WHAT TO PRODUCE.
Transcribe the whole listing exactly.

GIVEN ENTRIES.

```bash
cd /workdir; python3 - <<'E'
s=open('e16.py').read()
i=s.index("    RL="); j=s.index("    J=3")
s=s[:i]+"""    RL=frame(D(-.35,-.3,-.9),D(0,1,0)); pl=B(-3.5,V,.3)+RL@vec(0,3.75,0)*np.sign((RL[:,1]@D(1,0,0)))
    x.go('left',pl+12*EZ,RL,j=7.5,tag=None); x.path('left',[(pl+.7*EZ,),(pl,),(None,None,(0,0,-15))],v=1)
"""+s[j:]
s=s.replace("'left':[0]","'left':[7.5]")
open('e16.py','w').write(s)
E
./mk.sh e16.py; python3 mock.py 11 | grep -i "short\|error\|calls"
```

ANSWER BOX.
```bash
cd /workdir; python3 - <<'E'
s=open('e16.py').read()
i=s.index("    RL="); j=s.index("    J=3")
s=s[:i]+"""    RL=frame(D(-.35,-.3,-.9),D(0,1,0)); pl=B(-3.5,V,.3)+RL@vec(0,3.75,0)*np.sign((RL[:,1]@D(1,0,0)))
    x.go('left',pl+12*EZ,RL,j=7.5,tag=None); x.path('left',[(pl+.7*EZ,),(pl,),(None,None,(0,0,-15))],v=1)
"""+s[j:]
s=s.replace("'left':[0]","'left':[7.5]")
open('e16.py','w').write(s)
E
./mk.sh e16.py; python3 mock.py 11 | grep -i "short\|error\|calls"
```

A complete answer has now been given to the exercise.